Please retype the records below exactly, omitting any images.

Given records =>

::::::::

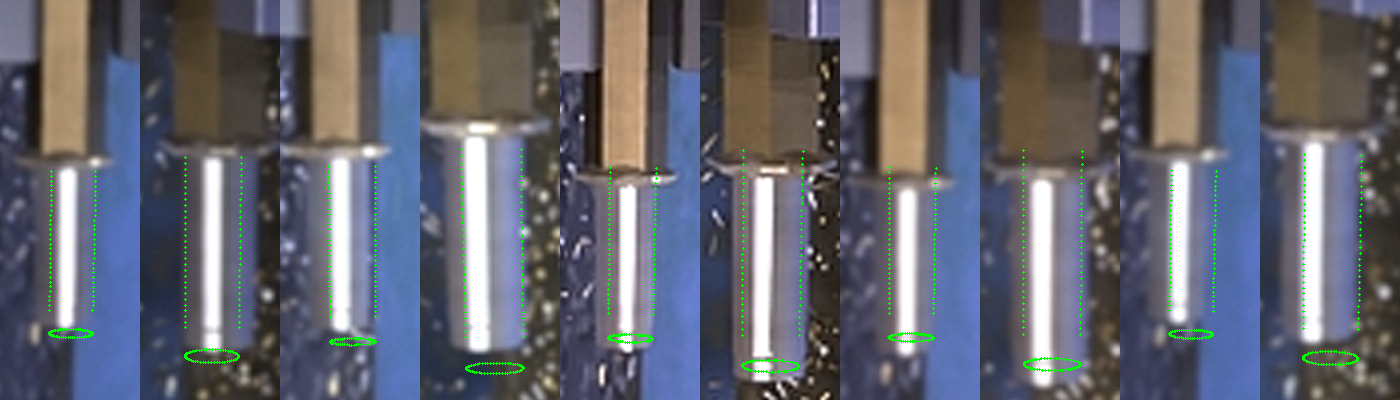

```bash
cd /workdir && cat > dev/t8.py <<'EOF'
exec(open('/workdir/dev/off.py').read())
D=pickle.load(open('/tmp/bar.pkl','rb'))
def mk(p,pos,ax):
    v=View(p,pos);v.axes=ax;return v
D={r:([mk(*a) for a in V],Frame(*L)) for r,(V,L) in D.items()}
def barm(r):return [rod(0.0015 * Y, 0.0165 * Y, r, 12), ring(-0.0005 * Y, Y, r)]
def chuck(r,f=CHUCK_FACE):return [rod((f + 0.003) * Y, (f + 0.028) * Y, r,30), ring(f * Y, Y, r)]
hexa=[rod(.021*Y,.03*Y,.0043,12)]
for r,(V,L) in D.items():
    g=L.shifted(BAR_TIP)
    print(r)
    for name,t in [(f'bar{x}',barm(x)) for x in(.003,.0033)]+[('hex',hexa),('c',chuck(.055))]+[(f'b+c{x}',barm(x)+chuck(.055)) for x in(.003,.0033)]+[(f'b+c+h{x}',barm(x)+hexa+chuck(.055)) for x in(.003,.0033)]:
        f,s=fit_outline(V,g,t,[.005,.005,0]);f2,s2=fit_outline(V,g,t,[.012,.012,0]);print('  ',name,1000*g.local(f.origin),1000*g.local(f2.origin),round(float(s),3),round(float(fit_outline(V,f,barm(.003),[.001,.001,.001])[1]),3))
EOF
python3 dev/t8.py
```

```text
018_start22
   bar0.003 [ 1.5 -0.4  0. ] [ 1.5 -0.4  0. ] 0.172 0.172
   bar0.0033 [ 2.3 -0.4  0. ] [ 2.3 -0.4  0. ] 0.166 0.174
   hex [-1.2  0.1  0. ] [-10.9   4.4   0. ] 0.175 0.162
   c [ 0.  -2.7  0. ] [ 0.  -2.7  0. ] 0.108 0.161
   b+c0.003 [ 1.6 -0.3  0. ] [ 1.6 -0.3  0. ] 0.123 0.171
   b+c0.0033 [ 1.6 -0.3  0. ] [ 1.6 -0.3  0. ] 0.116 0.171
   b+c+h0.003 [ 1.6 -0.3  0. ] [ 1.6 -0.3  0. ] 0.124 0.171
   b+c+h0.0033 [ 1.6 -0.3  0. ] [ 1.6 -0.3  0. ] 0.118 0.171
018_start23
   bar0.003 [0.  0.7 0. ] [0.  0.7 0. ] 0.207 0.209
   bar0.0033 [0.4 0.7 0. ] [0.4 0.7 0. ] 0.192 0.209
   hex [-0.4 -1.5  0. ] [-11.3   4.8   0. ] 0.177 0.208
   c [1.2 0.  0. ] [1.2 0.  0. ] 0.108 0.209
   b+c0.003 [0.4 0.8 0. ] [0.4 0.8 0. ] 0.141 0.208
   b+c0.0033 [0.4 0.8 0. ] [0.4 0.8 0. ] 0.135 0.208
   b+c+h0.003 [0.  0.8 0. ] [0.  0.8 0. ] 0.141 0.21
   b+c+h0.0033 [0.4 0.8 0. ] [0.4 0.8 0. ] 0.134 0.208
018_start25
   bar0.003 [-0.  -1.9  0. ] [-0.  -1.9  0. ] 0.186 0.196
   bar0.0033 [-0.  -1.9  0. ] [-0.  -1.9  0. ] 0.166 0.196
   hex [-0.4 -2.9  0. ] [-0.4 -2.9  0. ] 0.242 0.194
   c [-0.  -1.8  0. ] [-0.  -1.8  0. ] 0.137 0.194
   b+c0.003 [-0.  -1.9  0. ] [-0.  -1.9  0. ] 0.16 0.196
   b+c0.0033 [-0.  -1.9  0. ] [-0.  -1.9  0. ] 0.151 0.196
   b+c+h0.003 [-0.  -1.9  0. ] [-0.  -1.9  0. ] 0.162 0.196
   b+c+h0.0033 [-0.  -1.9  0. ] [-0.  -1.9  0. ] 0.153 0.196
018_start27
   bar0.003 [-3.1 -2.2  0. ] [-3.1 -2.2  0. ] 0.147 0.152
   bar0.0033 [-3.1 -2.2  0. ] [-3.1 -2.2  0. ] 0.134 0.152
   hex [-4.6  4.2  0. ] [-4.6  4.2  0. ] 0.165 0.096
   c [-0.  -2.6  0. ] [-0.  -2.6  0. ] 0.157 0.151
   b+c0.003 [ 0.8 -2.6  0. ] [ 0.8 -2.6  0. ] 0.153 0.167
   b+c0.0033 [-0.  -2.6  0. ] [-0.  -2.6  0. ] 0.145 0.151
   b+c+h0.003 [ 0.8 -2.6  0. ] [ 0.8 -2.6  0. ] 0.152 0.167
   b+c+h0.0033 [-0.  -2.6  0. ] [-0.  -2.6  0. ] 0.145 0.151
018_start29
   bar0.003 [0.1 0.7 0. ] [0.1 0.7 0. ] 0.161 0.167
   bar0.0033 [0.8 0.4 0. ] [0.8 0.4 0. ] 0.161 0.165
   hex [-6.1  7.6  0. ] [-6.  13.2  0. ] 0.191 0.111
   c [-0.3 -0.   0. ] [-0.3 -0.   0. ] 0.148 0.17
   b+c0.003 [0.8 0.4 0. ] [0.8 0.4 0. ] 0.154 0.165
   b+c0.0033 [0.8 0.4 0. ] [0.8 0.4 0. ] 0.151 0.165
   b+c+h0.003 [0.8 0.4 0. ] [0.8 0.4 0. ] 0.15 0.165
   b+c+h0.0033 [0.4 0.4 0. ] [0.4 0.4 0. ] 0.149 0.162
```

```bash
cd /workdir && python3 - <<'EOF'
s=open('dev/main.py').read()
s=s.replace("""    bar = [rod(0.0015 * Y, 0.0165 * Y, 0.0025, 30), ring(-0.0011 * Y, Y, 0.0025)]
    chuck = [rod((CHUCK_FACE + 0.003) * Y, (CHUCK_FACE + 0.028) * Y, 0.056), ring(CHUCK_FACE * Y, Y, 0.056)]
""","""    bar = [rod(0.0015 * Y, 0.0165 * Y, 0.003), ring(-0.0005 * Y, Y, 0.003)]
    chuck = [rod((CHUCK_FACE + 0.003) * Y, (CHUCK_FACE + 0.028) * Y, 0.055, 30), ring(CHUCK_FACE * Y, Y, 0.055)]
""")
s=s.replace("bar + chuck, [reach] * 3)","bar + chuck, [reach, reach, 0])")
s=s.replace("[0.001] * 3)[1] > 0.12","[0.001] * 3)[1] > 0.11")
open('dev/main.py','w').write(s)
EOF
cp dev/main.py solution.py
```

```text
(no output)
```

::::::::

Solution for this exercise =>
```bash
cd /workdir && cat > dev/t8.py <<'EOF'
exec(open('/workdir/dev/off.py').read())
D=pickle.load(open('/tmp/bar.pkl','rb'))
def mk(p,pos,ax):
    v=View(p,pos);v.axes=ax;return v
D={r:([mk(*a) for a in V],Frame(*L)) for r,(V,L) in D.items()}
def barm(r):return [rod(0.0015 * Y, 0.0165 * Y, r, 12), ring(-0.0005 * Y, Y, r)]
def chuck(r,f=CHUCK_FACE):return [rod((f + 0.003) * Y, (f + 0.028) * Y, r,30), ring(f * Y, Y, r)]
hexa=[rod(.021*Y,.03*Y,.0043,12)]
for r,(V,L) in D.items():
    g=L.shifted(BAR_TIP)
    print(r)
    for name,t in [(f'bar{x}',barm(x)) for x in(.003,.0033)]+[('hex',hexa),('c',chuck(.055))]+[(f'b+c{x}',barm(x)+chuck(.055)) for x in(.003,.0033)]+[(f'b+c+h{x}',barm(x)+hexa+chuck(.055)) for x in(.003,.0033)]:
        f,s=fit_outline(V,g,t,[.005,.005,0]);f2,s2=fit_outline(V,g,t,[.012,.012,0]);print('  ',name,1000*g.local(f.origin),1000*g.local(f2.origin),round(float(s),3),round(float(fit_outline(V,f,barm(.003),[.001,.001,.001])[1]),3))
EOF
python3 dev/t8.py
```

```text
018_start22
   bar0.003 [ 1.5 -0.4  0. ] [ 1.5 -0.4  0. ] 0.172 0.172
   bar0.0033 [ 2.3 -0.4  0. ] [ 2.3 -0.4  0. ] 0.166 0.174
   hex [-1.2  0.1  0. ] [-10.9   4.4   0. ] 0.175 0.162
   c [ 0.  -2.7  0. ] [ 0.  -2.7  0. ] 0.108 0.161
   b+c0.003 [ 1.6 -0.3  0. ] [ 1.6 -0.3  0. ] 0.123 0.171
   b+c0.0033 [ 1.6 -0.3  0. ] [ 1.6 -0.3  0. ] 0.116 0.171
   b+c+h0.003 [ 1.6 -0.3  0. ] [ 1.6 -0.3  0. ] 0.124 0.171
   b+c+h0.0033 [ 1.6 -0.3  0. ] [ 1.6 -0.3  0. ] 0.118 0.171
018_start23
   bar0.003 [0.  0.7 0. ] [0.  0.7 0. ] 0.207 0.209
   bar0.0033 [0.4 0.7 0. ] [0.4 0.7 0. ] 0.192 0.209
   hex [-0.4 -1.5  0. ] [-11.3   4.8   0. ] 0.177 0.208
   c [1.2 0.  0. ] [1.2 0.  0. ] 0.108 0.209
   b+c0.003 [0.4 0.8 0. ] [0.4 0.8 0. ] 0.141 0.208
   b+c0.0033 [0.4 0.8 0. ] [0.4 0.8 0. ] 0.135 0.208
   b+c+h0.003 [0.  0.8 0. ] [0.  0.8 0. ] 0.141 0.21
   b+c+h0.0033 [0.4 0.8 0. ] [0.4 0.8 0. ] 0.134 0.208
018_start25
   bar0.003 [-0.  -1.9  0. ] [-0.  -1.9  0. ] 0.186 0.196
   bar0.0033 [-0.  -1.9  0. ] [-0.  -1.9  0. ] 0.166 0.196
   hex [-0.4 -2.9  0. ] [-0.4 -2.9  0. ] 0.242 0.194
   c [-0.  -1.8  0. ] [-0.  -1.8  0. ] 0.137 0.194
   b+c0.003 [-0.  -1.9  0. ] [-0.  -1.9  0. ] 0.16 0.196
   b+c0.0033 [-0.  -1.9  0. ] [-0.  -1.9  0. ] 0.151 0.196
   b+c+h0.003 [-0.  -1.9  0. ] [-0.  -1.9  0. ] 0.162 0.196
   b+c+h0.0033 [-0.  -1.9  0. ] [-0.  -1.9  0. ] 0.153 0.196
018_start27
   bar0.003 [-3.1 -2.2  0. ] [-3.1 -2.2  0. ] 0.147 0.152
   bar0.0033 [-3.1 -2.2  0. ] [-3.1 -2.2  0. ] 0.134 0.152
   hex [-4.6  4.2  0. ] [-4.6  4.2  0. ] 0.165 0.096
   c [-0.  -2.6  0. ] [-0.  -2.6  0. ] 0.157 0.151
   b+c0.003 [ 0.8 -2.6  0. ] [ 0.8 -2.6  0. ] 0.153 0.167
   b+c0.0033 [-0.  -2.6  0. ] [-0.  -2.6  0. ] 0.145 0.151
   b+c+h0.003 [ 0.8 -2.6  0. ] [ 0.8 -2.6  0. ] 0.152 0.167
   b+c+h0.0033 [-0.  -2.6  0. ] [-0.  -2.6  0. ] 0.145 0.151
018_start29
   bar0.003 [0.1 0.7 0. ] [0.1 0.7 0. ] 0.161 0.167
   bar0.0033 [0.8 0.4 0. ] [0.8 0.4 0. ] 0.161 0.165
   hex [-6.1  7.6  0. ] [-6.  13.2  0. ] 0.191 0.111
   c [-0.3 -0.   0. ] [-0.3 -0.   0. ] 0.148 0.17
   b+c0.003 [0.8 0.4 0. ] [0.8 0.4 0. ] 0.154 0.165
   b+c0.0033 [0.8 0.4 0. ] [0.8 0.4 0. ] 0.151 0.165
   b+c+h0.003 [0.8 0.4 0. ] [0.8 0.4 0. ] 0.15 0.165
   b+c+h0.0033 [0.4 0.4 0. ] [0.4 0.4 0. ] 0.149 0.162
```

```bash
cd /workdir && python3 - <<'EOF'
s=open('dev/main.py').read()
s=s.replace("""    bar = [rod(0.0015 * Y, 0.0165 * Y, 0.0025, 30), ring(-0.0011 * Y, Y, 0.0025)]
    chuck = [rod((CHUCK_FACE + 0.003) * Y, (CHUCK_FACE + 0.028) * Y, 0.056), ring(CHUCK_FACE * Y, Y, 0.056)]
""","""    bar = [rod(0.0015 * Y, 0.0165 * Y, 0.003), ring(-0.0005 * Y, Y, 0.003)]
    chuck = [rod((CHUCK_FACE + 0.003) * Y, (CHUCK_FACE + 0.028) * Y, 0.055, 30), ring(CHUCK_FACE * Y, Y, 0.055)]
""")
s=s.replace("bar + chuck, [reach] * 3)","bar + chuck, [reach, reach, 0])")
s=s.replace("[0.001] * 3)[1] > 0.12","[0.001] * 3)[1] > 0.11")
open('dev/main.py','w').write(s)
EOF
cp dev/main.py solution.py
```

```text
(no output)
```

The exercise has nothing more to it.